WORRALS IN THE WASTELANDS
by W. E. Johns (NB – Not credited as
Captain)
First printed January 1949
1. APPOINTMENT AT SCOTLAND YARD (Pages 7 – 21)
Air Commodore Raymond, D.S.O., Assistant Commissioner of Police
at Scotland Yard, meets Worrals and Frecks in his office. “So we meet again,
Miss Worralson … and Miss Lovell – or is it still ‘Frecks’?”. Betty Lovell, otherwise Frecks, smiled
wanly. “It’s a pity people don’t realize
that nicknames dished out casually at school cling to one for life,” she said
sadly. “Frecks it was, Frecks it still
is, and Frecks it always will be, I’m afraid”.

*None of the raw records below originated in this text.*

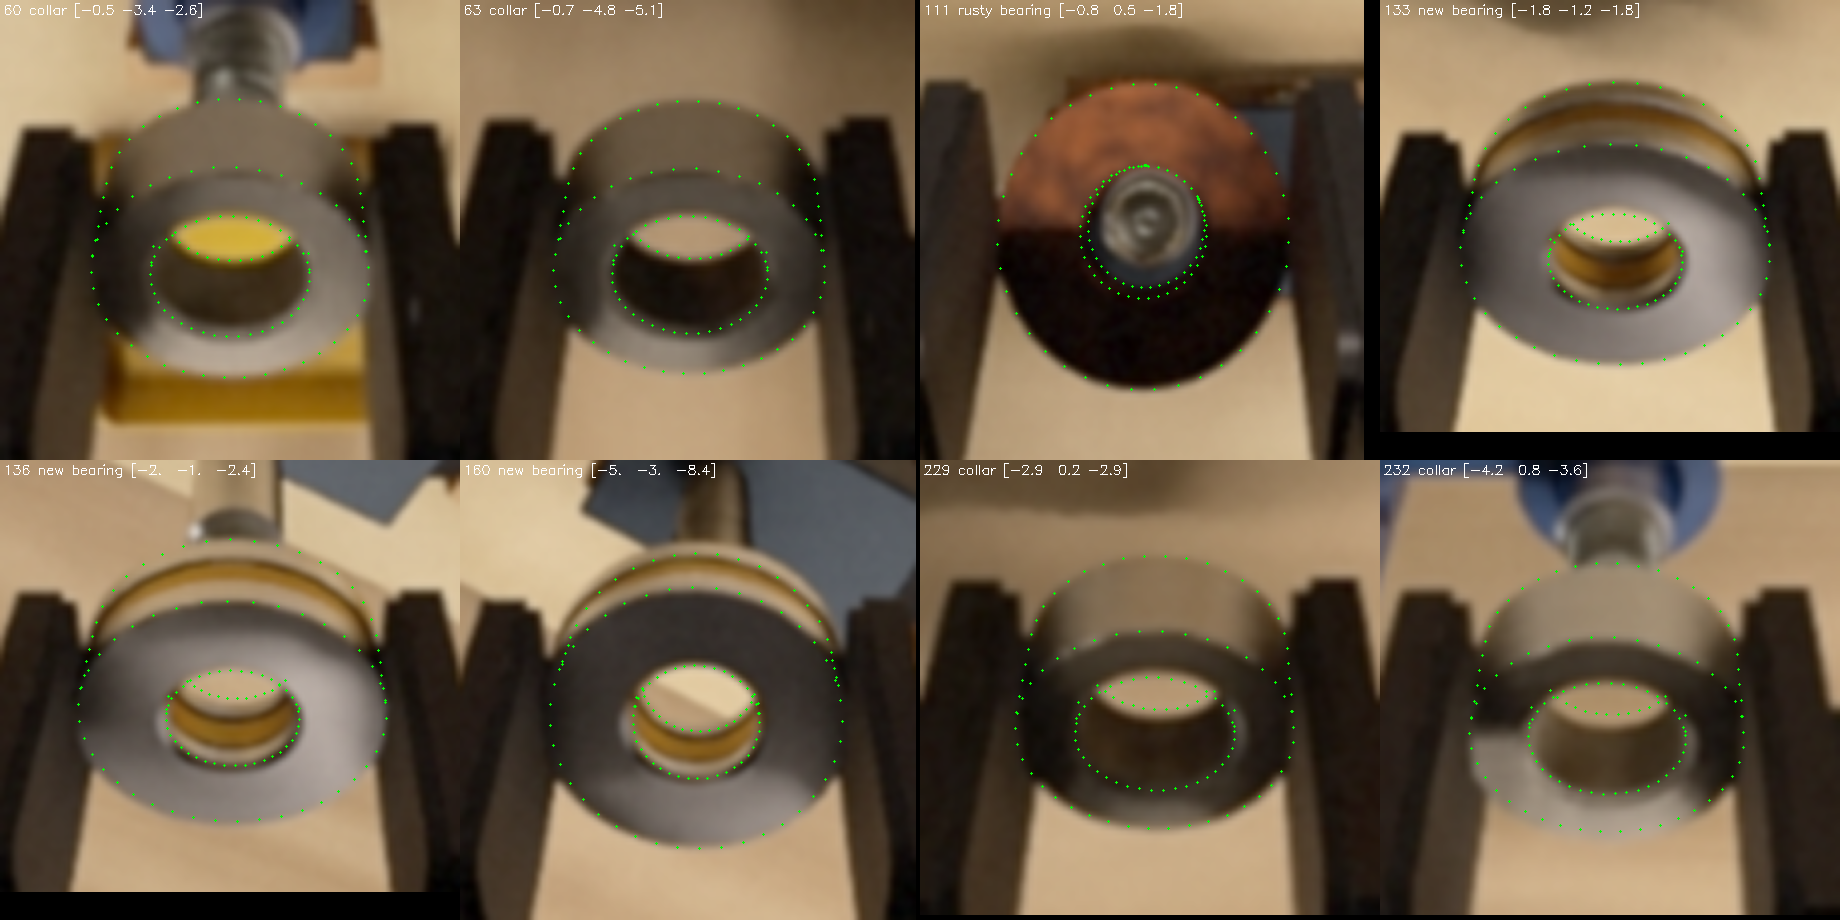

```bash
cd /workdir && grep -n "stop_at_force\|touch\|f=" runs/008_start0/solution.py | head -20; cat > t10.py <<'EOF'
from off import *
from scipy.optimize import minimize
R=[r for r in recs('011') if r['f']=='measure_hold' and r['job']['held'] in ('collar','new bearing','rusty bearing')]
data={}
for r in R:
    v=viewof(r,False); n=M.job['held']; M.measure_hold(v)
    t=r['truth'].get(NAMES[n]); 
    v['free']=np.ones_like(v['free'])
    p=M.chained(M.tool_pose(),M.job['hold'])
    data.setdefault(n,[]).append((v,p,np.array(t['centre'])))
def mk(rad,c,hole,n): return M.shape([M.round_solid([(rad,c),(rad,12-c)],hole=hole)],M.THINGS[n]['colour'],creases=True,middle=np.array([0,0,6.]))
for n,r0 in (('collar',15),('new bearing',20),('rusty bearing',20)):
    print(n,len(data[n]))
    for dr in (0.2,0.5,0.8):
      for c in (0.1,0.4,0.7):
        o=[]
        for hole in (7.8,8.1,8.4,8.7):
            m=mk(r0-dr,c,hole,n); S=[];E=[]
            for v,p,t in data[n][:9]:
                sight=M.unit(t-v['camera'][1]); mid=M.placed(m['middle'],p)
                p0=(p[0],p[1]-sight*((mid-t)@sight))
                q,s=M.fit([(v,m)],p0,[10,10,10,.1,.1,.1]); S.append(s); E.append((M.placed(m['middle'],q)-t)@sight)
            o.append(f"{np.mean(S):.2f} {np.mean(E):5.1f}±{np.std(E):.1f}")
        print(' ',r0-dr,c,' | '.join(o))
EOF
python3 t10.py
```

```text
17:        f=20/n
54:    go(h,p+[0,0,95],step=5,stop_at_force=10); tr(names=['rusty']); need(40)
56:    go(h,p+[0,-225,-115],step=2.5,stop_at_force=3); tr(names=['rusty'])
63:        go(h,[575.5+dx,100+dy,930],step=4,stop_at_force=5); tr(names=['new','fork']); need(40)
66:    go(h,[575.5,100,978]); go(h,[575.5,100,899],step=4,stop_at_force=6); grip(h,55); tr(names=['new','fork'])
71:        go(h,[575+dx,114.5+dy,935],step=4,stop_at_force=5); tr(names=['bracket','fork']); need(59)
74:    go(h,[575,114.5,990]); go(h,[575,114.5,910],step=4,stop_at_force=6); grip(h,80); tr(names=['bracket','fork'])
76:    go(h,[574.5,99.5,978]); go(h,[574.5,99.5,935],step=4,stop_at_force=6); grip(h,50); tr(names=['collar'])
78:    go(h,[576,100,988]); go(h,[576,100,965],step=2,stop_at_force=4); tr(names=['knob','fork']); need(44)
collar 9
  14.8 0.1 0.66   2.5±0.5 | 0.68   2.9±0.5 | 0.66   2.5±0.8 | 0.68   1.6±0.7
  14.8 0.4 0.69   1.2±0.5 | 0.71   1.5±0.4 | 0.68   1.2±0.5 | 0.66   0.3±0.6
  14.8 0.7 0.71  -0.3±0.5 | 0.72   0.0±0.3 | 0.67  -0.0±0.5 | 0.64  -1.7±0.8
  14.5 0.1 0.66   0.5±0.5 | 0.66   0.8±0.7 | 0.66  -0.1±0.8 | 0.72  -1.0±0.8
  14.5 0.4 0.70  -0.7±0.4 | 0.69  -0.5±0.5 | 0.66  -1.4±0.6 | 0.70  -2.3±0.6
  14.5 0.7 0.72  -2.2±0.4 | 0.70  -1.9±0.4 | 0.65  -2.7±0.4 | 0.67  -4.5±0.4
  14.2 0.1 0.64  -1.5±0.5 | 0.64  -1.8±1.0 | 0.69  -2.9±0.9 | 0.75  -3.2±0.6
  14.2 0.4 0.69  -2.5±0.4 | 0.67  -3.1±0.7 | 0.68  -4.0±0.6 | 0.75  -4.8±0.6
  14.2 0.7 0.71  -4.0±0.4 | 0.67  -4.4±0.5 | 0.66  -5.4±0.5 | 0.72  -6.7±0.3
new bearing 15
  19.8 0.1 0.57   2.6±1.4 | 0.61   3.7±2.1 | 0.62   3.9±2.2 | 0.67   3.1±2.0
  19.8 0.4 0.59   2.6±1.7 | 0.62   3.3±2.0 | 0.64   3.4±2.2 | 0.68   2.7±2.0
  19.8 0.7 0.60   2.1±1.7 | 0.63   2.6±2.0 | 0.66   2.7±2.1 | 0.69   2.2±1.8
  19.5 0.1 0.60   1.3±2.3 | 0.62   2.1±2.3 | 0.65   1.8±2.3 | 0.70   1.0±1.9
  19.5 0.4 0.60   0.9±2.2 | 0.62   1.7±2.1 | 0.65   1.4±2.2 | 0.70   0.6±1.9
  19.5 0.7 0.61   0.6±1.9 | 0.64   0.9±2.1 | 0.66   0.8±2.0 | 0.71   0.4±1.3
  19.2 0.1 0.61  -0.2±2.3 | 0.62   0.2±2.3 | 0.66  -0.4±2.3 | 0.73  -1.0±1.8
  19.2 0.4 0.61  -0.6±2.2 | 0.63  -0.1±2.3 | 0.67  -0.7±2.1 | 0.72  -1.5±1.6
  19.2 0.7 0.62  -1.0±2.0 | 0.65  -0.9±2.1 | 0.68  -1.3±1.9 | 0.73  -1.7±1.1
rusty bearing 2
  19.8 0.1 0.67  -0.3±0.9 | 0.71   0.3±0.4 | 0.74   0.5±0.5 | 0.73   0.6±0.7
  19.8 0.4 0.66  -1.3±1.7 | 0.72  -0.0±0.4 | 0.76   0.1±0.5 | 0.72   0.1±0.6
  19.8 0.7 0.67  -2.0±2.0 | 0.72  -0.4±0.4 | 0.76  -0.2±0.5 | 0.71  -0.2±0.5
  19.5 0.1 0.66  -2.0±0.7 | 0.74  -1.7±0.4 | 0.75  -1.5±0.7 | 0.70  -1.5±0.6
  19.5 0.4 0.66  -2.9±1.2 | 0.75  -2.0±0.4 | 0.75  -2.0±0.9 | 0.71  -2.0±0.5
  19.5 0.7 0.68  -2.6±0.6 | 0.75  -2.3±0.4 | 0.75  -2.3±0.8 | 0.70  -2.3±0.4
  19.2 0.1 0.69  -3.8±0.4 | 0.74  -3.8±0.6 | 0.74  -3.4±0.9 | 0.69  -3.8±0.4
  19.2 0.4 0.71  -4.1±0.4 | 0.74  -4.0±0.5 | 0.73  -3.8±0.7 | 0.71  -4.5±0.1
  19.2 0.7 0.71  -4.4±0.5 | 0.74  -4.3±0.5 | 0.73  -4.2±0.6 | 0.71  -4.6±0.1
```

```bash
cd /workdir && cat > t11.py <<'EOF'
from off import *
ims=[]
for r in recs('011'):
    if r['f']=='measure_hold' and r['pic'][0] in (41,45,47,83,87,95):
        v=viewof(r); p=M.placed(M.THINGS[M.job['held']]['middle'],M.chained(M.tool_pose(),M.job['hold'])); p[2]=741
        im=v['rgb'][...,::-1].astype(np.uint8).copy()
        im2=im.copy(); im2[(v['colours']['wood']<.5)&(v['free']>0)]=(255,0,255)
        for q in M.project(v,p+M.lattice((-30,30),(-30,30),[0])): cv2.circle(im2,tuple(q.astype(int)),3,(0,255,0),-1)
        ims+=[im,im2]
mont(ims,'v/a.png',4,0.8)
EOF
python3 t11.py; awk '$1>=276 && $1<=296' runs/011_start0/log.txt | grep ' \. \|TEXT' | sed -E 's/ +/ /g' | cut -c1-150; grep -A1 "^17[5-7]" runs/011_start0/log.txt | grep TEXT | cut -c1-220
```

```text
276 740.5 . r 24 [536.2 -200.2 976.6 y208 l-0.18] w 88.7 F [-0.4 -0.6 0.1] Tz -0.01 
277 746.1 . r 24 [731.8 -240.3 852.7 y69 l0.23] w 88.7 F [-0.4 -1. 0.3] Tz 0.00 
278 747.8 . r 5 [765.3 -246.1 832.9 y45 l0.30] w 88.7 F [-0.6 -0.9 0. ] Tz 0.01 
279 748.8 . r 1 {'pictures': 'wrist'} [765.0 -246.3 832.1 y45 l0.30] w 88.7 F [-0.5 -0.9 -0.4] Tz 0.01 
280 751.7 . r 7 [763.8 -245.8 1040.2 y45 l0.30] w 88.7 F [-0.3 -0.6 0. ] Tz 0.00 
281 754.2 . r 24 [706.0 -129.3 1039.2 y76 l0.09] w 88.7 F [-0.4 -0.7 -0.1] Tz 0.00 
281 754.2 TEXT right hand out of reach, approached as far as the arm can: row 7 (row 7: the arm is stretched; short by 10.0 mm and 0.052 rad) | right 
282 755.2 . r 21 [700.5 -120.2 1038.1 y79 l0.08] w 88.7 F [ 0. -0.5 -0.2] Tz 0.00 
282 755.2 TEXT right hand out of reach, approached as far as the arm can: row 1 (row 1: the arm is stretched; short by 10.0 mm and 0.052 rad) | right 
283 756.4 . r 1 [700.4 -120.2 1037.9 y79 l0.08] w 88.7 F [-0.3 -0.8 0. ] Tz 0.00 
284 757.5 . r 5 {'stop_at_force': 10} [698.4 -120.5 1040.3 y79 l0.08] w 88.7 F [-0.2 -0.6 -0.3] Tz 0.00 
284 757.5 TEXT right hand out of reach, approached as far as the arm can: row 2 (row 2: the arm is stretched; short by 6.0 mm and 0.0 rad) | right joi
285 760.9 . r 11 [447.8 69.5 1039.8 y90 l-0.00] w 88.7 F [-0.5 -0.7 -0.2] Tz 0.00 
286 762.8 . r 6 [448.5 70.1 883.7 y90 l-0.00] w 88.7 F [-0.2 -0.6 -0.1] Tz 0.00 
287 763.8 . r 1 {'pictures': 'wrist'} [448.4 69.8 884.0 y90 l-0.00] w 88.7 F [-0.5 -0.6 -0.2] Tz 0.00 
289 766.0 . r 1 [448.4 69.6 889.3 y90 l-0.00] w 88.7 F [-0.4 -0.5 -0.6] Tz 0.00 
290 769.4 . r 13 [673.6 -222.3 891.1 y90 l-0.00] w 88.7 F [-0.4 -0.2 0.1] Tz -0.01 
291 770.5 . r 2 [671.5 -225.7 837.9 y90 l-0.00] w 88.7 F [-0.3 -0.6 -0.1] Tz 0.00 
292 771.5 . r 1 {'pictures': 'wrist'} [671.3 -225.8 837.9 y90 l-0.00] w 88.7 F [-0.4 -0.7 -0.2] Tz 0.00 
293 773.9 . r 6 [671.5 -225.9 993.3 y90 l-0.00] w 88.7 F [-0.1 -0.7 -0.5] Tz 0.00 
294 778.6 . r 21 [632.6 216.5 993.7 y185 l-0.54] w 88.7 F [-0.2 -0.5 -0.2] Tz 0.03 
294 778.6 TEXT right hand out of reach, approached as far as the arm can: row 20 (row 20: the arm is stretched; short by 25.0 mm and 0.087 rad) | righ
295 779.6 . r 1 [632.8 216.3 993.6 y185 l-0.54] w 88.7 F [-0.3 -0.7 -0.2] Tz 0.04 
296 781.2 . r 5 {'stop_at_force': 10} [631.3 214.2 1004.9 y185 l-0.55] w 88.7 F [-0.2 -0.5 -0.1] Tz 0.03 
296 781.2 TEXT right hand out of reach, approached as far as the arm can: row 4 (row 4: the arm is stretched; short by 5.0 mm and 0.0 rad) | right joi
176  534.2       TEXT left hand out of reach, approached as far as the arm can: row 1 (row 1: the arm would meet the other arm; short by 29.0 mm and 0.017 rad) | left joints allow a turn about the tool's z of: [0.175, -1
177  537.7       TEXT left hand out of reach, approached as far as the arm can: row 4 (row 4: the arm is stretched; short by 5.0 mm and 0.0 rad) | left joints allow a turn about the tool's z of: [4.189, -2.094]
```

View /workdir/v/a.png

Raymond says he heard they were civilians again. Worrals asks how he got hold of her address,
and Raymond says he got it from a mutual friend, Squadron Leader Yorke of Air
Intelligence. Worrals turns down a
cigarette. Raymond says “Most girls
smoke nowadays”. Worrals replies, “I
know. That’s one of the reasons why I
don’t. Not being a
sheep I don’t do things just because other people do”. Raymond tells them he will come straight to
the point and asks them if they would like to arrest Anna Shultz? “There was a moment of silence, a moment in
which Worrals’s eyes opened wide, while her mouth hardened. “Anna Shultz,” she breathed. “The She-devil of the Stenberg Internment
Camp”. “Never mind arresting her,” she
said in a voice that was as brittle as ice.
“I’ll hang her for you if you like – and so would any other woman who
knows her ghastly record. I could hardly
bear to read the details; there’s a limit to what I can stand in the way of
horrors. Don’t call her a woman. She’s a Gorgon. Her wretched victims used to call her the
Devil’s Sister”. Raymond says that he
particularly wants a woman to do the job because of Anna Shultz’s effect on
men. “This Shultz female may be a devil,
but she doesn’t look like one. She’s
good-looking, and apparently has a way with men when she chooses to turn on the
charm. A man might be fooled by those
big blue eyes of hers, which can be as hard as icebergs, or, when it suits her,
as innocent as those of a baby. But they
go well with her golden hair and wild-rose complexion, and feeling that she had
perhaps been misjudged a man might easily succumb to temptation and give her
sympathetic treatment, only to discover his folly too late”. “Quite so,” murmured Worrals. “Her big blue eyes won’t cut any ice with
me”. Raymond tells Worrals a long and
complex story. It starts in 1939 when
two young English speaking Germans named Fritz
Hanstadt and Otto Rumey arrived in Canada as prospectors, when in fact they
were Nazi spies. They set off from Fort
MacWilliam, in the far north, and canoed up the Chinokee River. Both later returned to Germany, Hanstadt
became a U-boat commander and Rumey a Hauptmann in the Luftwaffe. Returning to the story in 1939, two old
trappers, Erik Hedin, a Swede, and Angus Fraser, a Scot also went up the
Chinokee River and they met two emaciated, bearded men in a battered
canoe. These men were the two Germans,
who returned to Fort MacWilliam and sold some unusual gold. It was distinctive because it was very pale. Skipping to 1945, a former British officer
named Captain John Larwood arrives at Fort MacWilliam to do some prospecting
and he joined up with Erik Hedin and together they wanted to explore up the
Chinokee River having heard about the pale gold. The difficulty in going north was you had to
go between the break-up of ice in spring and the freeze-up in the autumn. Larwood, decided it was best to fly up, and
they chose one of the highest lakes as their destination, a lake known as Lake
Desolation, about twelve miles long and two or three miles wide. They hired a pilot called Eddie Clarke, who
flew them up. Larwood and Hedin have not
been seen since. Clarke flew back to
Lake Desolation on September 15th, to pick the men up in accordance
with their agreement but not only were they not there; there was no sign of
them. Clarke waited two days before the
deteriorating weather forced him to return and he reported the two men
missing. Worrals interrupts. “Very interesting and dramatic – but I’m
still waiting to hear where the Shultz woman comes in,” she says grimly. Raymond says Eddie Clarke found one object at
the lake. “A lipstick”.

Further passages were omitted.